Leonardo C Moncao-Ribeiro

Bianca Gutfilen

Sergio A L de Souza

Patricia R M Rocco

Radovan Borojevic

Marcelo M Morales

Christina M Takiya

Affiliations

Soon will be listed here.

Abstract

We hypothesized that infusion of bone marrow mononuclear cells (BMMCs) in the late stages of silica-induced damage would reduce the remodelling process in a murine model of silicosis. C57BL/6 mice were assigned to 2 groups. In the SIL group, mice were instilled with a silica particle suspension intratracheally. Control (C) mice received saline under the same protocol. On the 40th day, some of the animals from both groups were killed. The others were treated with either saline or BMMCs (1×10(6) cells) intravenously (C+BMMC and SIL+BMMC), and the mice were killed 70 days after the start of the protocol.

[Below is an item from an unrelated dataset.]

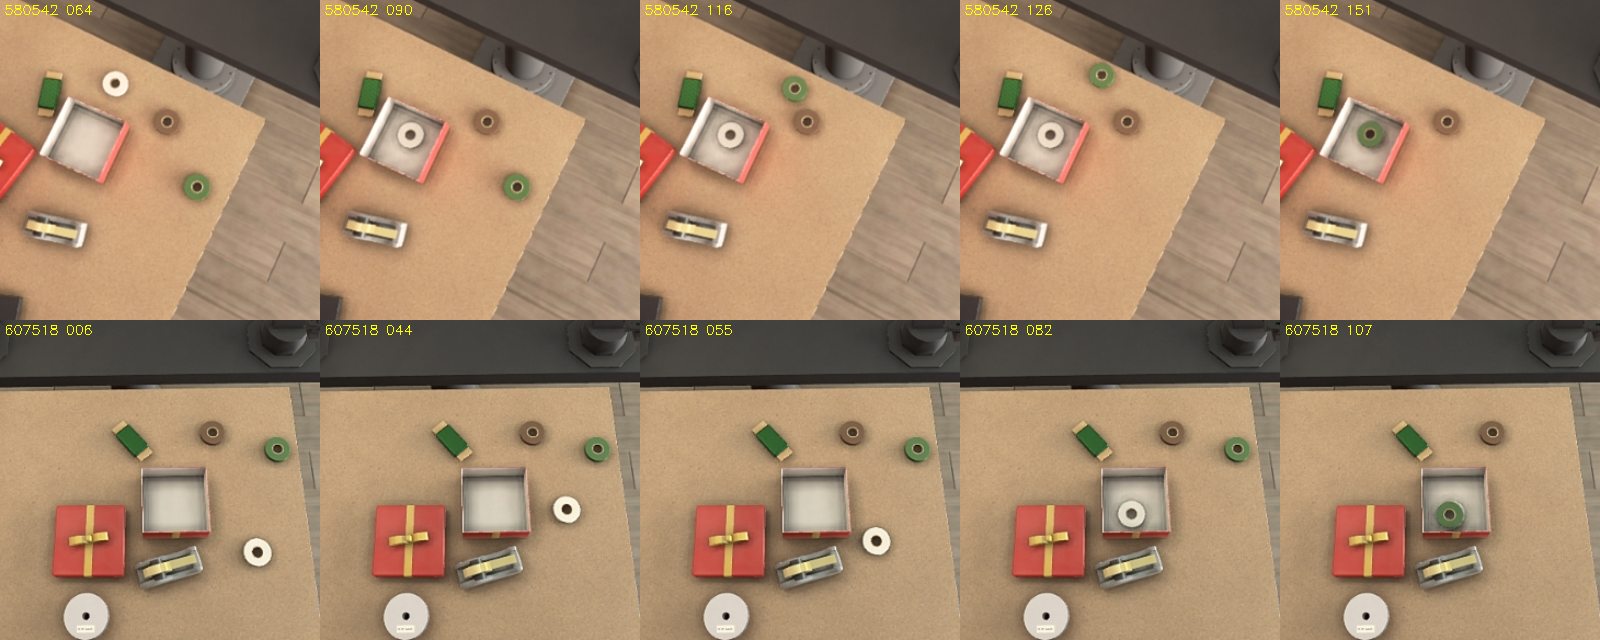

In the mice in the SIL+BMMC group, collagen deposition, the presence of silica particles inside nodules, the presence of macrophages and cells reactive for inducible nitric oxide synthase were reduced. Lung parameters also improved. Beyond that, the total and differential cellularity of bronchoalveolar lavage fluid, immunoexpression of transforming growth factor-β, the number of T regulatory cells and apoptosis were increased. However, the presence of male donor cells in lung tissue was not observed using GFP+ cells (40d) or Y chromosome DNA (70d). Therefore, BMMC therapy in the late stages of experimental silicosis improved lung function by diminishing fibrosis but inflammatory cells persisted, which could be related to expansion of T regulatory cells, responsible for the beneficial effects of cell therapy.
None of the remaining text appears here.